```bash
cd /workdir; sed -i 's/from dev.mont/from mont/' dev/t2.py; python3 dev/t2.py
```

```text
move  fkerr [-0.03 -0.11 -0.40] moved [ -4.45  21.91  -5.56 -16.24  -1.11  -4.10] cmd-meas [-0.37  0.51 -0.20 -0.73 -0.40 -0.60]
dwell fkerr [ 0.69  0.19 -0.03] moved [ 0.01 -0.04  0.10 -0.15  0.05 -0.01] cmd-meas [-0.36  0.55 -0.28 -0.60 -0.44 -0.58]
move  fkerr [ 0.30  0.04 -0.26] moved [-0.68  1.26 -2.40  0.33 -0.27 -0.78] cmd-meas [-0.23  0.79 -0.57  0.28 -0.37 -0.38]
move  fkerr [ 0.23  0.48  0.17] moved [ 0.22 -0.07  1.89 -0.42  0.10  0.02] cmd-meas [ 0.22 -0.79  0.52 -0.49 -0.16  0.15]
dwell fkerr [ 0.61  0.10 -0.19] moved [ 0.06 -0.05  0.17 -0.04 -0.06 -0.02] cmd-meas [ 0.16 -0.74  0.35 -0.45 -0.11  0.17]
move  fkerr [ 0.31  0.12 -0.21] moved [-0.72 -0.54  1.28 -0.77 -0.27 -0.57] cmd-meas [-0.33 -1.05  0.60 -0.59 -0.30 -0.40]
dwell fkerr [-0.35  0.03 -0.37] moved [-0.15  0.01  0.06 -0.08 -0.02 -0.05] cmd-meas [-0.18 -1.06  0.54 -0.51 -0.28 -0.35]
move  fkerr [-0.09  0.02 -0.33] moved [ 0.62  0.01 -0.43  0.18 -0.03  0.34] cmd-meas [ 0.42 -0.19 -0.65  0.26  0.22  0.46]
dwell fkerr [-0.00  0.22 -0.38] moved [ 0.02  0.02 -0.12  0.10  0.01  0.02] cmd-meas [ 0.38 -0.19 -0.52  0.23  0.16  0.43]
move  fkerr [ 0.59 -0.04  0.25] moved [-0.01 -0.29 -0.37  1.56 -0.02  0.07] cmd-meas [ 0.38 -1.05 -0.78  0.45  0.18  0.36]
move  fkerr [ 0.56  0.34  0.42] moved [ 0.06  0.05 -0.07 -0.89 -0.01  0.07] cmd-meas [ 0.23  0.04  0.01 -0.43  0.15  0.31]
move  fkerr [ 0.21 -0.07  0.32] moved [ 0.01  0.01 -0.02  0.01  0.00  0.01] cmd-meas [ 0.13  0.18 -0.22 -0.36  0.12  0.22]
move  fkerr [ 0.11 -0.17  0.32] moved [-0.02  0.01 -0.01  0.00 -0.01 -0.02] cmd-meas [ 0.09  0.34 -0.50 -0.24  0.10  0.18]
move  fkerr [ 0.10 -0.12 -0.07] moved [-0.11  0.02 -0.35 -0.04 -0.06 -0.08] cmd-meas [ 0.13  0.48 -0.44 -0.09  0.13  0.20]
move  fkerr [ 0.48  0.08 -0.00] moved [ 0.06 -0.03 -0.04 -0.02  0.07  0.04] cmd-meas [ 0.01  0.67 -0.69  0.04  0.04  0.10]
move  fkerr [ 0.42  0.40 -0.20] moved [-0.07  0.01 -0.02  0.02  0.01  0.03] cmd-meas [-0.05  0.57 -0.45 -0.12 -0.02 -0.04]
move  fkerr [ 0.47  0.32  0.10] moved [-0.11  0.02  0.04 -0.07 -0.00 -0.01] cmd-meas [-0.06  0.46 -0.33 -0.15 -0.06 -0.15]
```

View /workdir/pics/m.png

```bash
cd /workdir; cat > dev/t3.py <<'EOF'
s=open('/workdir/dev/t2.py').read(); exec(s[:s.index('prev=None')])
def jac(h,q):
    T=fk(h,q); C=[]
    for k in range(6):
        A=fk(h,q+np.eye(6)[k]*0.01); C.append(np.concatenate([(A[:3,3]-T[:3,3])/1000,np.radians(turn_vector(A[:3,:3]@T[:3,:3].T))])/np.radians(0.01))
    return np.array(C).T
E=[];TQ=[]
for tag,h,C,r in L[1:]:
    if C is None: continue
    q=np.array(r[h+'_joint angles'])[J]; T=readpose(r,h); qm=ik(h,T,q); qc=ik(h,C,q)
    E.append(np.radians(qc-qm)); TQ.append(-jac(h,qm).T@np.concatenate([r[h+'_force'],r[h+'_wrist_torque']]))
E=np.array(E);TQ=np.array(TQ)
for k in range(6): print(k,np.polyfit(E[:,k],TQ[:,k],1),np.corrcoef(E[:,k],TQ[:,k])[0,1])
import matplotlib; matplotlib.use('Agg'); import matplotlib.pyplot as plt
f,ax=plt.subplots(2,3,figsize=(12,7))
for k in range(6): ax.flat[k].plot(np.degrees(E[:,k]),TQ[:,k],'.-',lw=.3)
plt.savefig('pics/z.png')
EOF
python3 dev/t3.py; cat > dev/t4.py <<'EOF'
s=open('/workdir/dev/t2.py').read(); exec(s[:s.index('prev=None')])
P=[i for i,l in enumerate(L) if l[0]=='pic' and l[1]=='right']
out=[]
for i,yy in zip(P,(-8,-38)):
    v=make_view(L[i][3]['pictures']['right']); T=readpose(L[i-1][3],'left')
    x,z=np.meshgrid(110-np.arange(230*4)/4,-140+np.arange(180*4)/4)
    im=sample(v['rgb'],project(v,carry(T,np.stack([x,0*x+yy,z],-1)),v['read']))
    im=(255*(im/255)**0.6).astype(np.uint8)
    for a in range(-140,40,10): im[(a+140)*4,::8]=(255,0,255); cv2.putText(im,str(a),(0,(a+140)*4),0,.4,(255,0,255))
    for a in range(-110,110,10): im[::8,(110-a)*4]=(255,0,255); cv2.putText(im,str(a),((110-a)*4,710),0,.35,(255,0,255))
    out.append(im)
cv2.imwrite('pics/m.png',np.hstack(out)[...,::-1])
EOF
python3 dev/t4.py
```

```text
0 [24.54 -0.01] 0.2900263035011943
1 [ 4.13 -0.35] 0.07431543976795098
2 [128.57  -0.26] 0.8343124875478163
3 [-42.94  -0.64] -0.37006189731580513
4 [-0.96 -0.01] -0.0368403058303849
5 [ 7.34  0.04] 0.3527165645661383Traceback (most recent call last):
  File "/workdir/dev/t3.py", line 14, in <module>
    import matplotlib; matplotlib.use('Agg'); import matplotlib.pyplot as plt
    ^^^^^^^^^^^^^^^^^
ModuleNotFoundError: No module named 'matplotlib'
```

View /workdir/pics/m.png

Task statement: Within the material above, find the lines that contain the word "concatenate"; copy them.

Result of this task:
        A=fk(h,q+np.eye(6)[k]*0.01); C.append(np.concatenate([(A[:3,3]-T[:3,3])/1000,np.radians(turn_vector(A[:3,:3]@T[:3,:3].T))])/np.radians(0.01))
    E.append(np.radians(qc-qm)); TQ.append(-jac(h,qm).T@np.concatenate([r[h+'_force'],r[h+'_wrist_torque']]))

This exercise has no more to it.